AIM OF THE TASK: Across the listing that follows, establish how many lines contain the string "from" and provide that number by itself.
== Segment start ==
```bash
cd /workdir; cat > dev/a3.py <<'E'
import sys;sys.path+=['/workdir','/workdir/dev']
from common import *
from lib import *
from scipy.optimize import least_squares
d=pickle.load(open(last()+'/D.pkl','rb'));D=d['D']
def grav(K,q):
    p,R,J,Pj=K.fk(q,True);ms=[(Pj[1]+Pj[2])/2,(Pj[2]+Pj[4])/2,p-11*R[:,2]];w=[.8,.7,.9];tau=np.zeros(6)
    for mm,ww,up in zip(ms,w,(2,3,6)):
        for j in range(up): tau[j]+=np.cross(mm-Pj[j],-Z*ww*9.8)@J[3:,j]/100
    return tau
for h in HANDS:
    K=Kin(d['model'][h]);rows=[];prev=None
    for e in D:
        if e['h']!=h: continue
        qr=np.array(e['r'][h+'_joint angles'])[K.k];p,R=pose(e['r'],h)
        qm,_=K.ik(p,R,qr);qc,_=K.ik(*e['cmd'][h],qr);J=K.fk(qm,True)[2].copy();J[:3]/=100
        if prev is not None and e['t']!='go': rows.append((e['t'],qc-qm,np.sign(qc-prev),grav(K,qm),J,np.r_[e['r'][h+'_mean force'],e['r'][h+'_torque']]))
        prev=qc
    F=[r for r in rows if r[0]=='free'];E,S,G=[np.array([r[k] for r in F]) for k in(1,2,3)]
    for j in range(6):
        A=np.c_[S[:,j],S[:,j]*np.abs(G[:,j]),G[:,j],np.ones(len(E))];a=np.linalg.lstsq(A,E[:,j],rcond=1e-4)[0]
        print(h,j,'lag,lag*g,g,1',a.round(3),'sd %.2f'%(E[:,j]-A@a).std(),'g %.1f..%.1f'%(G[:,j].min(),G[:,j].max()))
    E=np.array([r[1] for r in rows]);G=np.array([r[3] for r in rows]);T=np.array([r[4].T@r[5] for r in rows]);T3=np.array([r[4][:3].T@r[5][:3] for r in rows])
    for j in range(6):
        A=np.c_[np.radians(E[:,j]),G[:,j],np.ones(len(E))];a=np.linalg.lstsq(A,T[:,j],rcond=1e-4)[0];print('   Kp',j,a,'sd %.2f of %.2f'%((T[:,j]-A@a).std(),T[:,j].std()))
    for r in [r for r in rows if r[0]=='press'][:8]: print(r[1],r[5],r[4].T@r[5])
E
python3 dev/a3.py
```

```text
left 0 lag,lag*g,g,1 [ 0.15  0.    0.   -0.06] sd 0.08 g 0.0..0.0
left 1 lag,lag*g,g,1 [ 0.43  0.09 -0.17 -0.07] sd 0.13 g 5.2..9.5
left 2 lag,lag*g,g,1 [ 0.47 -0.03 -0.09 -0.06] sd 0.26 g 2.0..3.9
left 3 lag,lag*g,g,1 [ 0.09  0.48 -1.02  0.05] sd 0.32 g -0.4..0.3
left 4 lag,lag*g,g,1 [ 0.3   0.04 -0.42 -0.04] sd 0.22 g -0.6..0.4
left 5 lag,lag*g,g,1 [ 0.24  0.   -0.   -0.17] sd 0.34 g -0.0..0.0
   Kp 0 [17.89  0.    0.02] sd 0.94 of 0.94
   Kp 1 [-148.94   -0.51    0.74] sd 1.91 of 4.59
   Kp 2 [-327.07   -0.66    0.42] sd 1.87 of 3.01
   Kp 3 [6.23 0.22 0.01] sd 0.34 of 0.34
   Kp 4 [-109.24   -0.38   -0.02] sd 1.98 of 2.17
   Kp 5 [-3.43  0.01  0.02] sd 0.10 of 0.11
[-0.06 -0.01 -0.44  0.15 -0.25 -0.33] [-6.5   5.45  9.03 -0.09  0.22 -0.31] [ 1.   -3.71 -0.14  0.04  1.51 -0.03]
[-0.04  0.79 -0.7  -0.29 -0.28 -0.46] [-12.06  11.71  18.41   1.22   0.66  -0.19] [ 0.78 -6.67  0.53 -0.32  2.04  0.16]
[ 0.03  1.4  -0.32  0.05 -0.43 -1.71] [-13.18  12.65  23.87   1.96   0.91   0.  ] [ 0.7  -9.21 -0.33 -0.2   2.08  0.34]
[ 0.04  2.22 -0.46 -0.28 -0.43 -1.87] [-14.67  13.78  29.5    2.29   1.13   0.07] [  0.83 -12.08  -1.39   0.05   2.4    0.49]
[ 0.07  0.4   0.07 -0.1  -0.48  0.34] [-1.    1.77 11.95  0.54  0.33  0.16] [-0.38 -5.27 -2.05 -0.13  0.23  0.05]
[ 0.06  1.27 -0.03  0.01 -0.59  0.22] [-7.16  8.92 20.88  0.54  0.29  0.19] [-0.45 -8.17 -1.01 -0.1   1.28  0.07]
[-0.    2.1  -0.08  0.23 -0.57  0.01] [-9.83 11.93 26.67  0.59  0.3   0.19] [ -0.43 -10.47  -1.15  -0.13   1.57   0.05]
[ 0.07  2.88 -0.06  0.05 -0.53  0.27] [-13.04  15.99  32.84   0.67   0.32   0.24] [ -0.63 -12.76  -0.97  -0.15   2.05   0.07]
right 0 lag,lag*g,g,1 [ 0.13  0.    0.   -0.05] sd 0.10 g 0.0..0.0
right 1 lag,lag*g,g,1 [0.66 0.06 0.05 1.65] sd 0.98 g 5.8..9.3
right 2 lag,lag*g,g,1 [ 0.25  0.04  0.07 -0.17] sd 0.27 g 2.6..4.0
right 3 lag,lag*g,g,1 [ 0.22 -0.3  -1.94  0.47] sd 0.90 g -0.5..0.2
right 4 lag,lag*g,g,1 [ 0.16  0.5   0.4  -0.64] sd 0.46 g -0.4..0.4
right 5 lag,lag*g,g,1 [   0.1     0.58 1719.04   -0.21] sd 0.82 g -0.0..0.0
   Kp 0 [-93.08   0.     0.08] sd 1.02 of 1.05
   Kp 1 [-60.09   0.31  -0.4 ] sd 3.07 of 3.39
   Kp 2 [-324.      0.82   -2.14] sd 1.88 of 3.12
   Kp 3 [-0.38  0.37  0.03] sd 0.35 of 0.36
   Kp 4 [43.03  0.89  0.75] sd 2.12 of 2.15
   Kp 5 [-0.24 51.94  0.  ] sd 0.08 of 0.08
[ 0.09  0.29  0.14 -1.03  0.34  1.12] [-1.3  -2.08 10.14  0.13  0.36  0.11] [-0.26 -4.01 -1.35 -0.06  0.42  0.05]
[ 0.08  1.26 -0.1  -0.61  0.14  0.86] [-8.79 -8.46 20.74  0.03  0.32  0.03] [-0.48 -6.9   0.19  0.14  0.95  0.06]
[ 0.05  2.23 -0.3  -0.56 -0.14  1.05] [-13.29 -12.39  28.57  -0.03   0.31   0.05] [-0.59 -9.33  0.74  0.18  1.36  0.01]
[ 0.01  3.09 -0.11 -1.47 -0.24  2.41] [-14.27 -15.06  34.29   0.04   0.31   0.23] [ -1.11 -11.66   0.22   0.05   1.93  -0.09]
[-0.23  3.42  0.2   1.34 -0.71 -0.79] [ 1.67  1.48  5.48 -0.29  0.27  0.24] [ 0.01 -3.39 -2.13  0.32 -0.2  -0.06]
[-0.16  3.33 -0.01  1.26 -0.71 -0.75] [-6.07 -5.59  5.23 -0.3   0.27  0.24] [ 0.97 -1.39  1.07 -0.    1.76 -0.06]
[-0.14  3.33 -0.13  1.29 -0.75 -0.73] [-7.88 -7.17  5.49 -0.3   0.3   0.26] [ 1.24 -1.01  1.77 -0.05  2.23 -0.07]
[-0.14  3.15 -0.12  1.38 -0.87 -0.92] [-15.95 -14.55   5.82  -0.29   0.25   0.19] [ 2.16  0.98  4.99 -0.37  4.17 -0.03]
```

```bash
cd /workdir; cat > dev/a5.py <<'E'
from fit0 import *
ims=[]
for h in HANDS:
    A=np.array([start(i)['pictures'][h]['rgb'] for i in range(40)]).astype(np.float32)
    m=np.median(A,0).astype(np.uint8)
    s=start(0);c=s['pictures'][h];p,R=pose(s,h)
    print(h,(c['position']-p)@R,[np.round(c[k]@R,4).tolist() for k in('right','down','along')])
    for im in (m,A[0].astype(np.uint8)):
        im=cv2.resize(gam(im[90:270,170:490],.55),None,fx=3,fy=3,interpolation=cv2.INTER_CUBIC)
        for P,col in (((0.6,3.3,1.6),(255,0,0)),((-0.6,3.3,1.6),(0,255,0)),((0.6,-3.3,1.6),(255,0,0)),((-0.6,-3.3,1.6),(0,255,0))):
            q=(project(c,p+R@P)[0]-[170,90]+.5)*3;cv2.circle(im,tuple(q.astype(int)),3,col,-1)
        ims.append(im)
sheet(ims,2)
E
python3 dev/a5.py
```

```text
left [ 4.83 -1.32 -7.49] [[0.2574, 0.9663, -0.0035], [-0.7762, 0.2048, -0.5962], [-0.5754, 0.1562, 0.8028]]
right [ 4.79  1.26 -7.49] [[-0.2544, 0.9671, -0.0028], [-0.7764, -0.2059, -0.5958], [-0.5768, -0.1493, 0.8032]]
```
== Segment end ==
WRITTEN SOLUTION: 4